Although humans have long depended on oceans and aquatic ecosystems for sustenance and trade, only recently has human influence on these resources dramatically increased, transforming and undermining oceanic environments throughout the world. Marine ecosystems are in a crisis that is global in scope, rapid in pace, and colossal in scale. In The Tragedy of the Commodity, sociologists Stefano B. Longo, Rebecca Clausen, and Brett Clark explore the role human influence plays in this crisis, highlighting the social and economic forces that are at the heart of this looming ecological problem.
 
In a critique of the classic theory “the tragedy of the commons” by ecologist Garrett Hardin, the authors move beyond simplistic explanations—such as unrestrained self-interest or population growth—to argue that it is the commodification of aquatic resources that leads to the depletion of fisheries and the development of environmentally suspect means of aquaculture. To illustrate this argument, the book features two fascinating case studies—the thousand-year history of the bluefin tuna fishery in the Mediterranean and the massive Pacific salmon fishery.

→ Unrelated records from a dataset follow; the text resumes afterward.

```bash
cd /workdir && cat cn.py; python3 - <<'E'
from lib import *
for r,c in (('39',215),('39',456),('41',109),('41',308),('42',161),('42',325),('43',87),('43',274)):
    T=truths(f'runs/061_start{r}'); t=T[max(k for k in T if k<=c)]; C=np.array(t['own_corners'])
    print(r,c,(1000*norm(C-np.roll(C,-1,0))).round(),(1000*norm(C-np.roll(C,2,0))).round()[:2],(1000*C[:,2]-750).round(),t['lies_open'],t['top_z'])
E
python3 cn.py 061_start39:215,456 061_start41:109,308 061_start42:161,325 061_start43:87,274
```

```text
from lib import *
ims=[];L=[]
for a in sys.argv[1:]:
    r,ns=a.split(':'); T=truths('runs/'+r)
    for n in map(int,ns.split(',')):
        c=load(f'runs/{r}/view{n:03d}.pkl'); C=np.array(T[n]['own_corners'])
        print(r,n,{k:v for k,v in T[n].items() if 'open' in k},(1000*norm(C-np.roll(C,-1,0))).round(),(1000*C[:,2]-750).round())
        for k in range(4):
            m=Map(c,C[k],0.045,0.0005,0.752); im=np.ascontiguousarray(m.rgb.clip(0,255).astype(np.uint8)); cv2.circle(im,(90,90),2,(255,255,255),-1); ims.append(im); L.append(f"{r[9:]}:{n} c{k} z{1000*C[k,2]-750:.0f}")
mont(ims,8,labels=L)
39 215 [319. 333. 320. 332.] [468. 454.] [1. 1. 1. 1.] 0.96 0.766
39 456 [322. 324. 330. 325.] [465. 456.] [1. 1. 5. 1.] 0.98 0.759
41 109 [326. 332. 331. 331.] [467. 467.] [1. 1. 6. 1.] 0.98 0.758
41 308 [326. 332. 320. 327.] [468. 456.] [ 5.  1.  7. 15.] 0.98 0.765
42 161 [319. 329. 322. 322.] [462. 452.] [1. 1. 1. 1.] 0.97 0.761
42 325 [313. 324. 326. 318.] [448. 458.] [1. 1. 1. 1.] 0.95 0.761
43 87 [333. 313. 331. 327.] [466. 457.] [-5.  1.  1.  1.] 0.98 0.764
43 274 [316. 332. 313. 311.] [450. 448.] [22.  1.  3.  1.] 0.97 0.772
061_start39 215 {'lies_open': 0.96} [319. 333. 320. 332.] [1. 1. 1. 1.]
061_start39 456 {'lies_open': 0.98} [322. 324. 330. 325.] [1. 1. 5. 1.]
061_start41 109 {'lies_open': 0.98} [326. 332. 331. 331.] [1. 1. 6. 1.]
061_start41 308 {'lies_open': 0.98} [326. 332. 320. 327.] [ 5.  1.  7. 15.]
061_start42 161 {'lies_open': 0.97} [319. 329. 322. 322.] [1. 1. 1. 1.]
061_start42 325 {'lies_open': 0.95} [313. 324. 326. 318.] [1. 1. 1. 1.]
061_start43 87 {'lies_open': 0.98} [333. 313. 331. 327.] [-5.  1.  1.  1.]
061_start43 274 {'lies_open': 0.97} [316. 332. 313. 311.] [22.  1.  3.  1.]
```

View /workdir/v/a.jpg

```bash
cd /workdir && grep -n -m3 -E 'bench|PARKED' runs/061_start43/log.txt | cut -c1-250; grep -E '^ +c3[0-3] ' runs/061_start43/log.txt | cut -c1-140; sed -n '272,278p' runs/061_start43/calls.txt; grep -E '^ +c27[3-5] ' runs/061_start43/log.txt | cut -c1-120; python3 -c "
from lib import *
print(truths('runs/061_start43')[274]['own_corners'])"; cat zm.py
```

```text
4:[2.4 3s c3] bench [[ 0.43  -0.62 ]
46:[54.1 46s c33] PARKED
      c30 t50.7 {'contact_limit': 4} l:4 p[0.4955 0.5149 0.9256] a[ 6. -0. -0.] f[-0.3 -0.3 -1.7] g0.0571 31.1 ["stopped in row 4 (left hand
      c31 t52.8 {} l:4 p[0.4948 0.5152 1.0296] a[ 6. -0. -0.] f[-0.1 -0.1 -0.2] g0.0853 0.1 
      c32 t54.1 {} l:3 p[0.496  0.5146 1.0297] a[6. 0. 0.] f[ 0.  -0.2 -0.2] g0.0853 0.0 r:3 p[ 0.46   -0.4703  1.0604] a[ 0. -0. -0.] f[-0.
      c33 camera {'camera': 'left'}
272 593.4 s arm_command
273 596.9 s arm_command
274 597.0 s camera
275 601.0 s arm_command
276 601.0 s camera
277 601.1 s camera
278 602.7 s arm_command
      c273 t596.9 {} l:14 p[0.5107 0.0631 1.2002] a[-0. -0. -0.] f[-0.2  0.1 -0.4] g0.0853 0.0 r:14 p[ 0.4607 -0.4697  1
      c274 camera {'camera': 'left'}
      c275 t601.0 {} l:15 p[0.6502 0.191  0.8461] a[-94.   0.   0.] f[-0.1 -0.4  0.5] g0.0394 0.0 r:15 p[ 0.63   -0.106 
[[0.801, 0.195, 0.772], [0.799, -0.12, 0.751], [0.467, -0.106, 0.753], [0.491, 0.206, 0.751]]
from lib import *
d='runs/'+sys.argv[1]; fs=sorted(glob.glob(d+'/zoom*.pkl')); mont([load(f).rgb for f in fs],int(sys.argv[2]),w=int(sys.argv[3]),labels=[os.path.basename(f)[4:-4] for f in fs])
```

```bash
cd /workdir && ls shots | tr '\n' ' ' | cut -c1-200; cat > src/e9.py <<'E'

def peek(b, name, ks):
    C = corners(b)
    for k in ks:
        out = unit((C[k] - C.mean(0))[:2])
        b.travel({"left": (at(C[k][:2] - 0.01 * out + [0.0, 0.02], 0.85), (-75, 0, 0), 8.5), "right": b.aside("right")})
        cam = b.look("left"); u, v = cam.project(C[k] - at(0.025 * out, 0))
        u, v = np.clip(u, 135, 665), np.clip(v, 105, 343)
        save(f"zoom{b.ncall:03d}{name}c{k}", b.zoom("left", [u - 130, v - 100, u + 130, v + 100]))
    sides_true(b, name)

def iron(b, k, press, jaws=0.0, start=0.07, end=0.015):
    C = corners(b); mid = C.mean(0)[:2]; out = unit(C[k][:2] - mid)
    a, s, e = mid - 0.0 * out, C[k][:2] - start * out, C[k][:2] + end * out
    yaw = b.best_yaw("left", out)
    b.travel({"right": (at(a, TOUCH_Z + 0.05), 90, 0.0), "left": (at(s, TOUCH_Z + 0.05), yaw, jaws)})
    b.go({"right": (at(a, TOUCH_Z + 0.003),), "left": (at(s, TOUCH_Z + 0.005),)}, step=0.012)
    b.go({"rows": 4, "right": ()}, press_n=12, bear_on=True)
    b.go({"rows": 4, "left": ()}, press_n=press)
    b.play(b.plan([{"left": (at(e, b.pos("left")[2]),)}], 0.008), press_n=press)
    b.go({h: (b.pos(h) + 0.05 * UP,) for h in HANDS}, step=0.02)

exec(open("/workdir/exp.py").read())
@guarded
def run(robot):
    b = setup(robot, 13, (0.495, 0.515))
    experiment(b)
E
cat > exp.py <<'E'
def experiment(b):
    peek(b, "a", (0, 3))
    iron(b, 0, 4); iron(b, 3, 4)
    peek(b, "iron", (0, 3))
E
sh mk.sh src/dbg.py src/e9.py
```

Longo, Clausen, and Clark describe how new fishing technologies, transformations in ships and storage capacities, and the expansion of seafood markets combined to alter radically and permanently these crucial ecosystems. In doing so, the authors underscore how the particular organization of social production contributes to ecological degradation and an increase in the pressures placed upon the ocean. The authors highlight the historical, political, economic, and cultural forces that shape how we interact with the larger biophysical world.
 
A path-breaking analysis of overfishing, The Tragedy of the Commodity yields insight into issues such as deforestation, biodiversity loss, pollution, and climate change.